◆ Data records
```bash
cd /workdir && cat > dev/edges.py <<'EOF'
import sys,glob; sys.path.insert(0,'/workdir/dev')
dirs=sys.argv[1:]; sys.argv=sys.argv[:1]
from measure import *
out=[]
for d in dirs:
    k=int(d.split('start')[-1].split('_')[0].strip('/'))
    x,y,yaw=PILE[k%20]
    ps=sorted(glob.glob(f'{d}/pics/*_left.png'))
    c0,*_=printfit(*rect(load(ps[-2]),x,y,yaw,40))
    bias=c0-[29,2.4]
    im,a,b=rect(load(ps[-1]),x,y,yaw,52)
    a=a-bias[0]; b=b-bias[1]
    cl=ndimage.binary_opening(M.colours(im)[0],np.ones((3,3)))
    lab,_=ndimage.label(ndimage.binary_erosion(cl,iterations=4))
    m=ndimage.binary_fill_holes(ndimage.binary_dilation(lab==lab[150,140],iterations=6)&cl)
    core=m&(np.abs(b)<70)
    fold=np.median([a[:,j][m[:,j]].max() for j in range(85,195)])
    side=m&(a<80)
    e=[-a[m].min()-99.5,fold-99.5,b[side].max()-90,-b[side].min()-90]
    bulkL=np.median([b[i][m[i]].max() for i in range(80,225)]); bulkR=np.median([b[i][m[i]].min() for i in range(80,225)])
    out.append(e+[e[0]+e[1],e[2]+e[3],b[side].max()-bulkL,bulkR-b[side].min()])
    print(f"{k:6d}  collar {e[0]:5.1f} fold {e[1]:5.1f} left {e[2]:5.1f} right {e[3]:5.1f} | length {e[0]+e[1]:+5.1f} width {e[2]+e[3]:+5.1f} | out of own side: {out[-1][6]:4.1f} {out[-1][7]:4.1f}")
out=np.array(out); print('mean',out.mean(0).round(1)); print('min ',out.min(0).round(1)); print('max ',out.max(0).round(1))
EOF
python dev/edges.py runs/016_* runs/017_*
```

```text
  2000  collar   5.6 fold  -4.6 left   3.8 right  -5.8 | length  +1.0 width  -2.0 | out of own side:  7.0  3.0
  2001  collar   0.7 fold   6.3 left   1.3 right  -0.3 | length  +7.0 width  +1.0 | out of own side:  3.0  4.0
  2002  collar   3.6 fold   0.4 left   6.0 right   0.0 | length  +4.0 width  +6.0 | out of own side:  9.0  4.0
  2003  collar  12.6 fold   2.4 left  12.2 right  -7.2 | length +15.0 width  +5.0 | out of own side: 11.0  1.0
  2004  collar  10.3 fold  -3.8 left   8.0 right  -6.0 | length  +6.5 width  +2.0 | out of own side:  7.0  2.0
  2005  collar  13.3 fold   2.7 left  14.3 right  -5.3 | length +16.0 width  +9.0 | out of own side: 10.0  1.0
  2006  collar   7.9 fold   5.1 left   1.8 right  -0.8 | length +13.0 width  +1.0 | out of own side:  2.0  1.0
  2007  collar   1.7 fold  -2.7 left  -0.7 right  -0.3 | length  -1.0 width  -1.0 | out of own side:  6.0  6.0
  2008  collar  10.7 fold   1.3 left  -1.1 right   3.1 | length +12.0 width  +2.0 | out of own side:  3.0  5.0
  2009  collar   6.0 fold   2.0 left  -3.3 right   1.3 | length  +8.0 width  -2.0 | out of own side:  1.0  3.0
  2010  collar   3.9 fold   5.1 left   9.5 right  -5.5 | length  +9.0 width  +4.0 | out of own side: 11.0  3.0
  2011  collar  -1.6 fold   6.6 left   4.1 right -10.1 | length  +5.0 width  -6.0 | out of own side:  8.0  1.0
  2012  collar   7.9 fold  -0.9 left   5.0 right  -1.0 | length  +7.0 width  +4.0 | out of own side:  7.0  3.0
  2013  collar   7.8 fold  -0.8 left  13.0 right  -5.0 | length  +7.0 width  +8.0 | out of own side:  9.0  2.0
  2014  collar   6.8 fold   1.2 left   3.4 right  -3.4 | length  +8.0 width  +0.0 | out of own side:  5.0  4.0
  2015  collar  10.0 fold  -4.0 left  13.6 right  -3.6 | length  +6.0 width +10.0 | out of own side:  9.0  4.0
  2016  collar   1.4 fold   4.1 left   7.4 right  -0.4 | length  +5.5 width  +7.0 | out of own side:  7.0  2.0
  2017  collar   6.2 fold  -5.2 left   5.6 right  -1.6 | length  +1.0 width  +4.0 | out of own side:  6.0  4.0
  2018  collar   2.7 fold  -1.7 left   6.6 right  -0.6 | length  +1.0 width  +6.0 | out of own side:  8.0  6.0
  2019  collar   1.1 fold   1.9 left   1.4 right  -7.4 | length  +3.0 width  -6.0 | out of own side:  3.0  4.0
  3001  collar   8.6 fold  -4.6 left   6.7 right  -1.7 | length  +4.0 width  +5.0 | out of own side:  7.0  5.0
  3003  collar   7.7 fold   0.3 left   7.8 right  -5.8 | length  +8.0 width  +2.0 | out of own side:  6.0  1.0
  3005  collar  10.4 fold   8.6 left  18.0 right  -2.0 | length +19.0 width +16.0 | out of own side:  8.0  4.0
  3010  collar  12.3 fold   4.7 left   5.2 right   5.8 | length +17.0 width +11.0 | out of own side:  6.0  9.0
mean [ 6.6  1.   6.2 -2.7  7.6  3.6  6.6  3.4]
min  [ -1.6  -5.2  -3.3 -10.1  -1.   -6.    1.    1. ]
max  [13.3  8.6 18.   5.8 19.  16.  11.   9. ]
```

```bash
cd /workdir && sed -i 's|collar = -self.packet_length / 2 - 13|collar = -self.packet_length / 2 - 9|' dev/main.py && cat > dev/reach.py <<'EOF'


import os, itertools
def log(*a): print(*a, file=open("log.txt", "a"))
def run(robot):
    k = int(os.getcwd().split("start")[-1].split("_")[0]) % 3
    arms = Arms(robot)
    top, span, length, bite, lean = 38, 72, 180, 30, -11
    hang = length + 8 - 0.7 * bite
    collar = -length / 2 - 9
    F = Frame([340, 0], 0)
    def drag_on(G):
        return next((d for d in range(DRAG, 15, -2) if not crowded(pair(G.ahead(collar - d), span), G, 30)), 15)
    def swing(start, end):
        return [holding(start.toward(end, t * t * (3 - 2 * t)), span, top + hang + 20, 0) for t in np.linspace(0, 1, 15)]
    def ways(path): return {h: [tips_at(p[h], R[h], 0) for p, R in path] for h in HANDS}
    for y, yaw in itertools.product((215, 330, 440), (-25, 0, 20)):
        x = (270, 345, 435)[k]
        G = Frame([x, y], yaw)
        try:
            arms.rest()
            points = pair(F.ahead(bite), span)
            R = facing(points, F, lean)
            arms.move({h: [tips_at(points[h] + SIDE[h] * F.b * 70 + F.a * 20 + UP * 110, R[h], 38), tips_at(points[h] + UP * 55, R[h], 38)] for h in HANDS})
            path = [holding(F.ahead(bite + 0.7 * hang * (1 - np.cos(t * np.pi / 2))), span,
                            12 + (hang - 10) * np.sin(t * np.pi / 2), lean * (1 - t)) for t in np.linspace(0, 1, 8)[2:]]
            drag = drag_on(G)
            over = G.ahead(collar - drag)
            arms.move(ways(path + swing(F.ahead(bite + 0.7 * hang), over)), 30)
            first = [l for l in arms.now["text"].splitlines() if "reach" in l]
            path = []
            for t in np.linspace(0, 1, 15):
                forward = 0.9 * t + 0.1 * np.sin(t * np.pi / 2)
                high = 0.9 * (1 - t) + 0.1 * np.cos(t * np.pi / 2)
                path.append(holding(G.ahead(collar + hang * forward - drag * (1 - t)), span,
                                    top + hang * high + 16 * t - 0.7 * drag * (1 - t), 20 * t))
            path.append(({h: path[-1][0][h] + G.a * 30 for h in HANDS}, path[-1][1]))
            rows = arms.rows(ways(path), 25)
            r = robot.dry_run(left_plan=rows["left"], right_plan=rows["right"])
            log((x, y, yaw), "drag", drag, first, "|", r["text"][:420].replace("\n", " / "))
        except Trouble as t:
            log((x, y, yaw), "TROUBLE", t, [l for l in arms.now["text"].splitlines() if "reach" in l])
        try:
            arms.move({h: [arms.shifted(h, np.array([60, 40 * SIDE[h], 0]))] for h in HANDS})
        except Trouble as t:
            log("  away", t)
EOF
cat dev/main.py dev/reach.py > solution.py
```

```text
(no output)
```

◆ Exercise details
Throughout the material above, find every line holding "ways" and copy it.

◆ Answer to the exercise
    def ways(path): return {h: [tips_at(p[h], R[h], 0) for p, R in path] for h in HANDS}
            arms.move(ways(path + swing(F.ahead(bite + 0.7 * hang), over)), 30)
            rows = arms.rows(ways(path), 25)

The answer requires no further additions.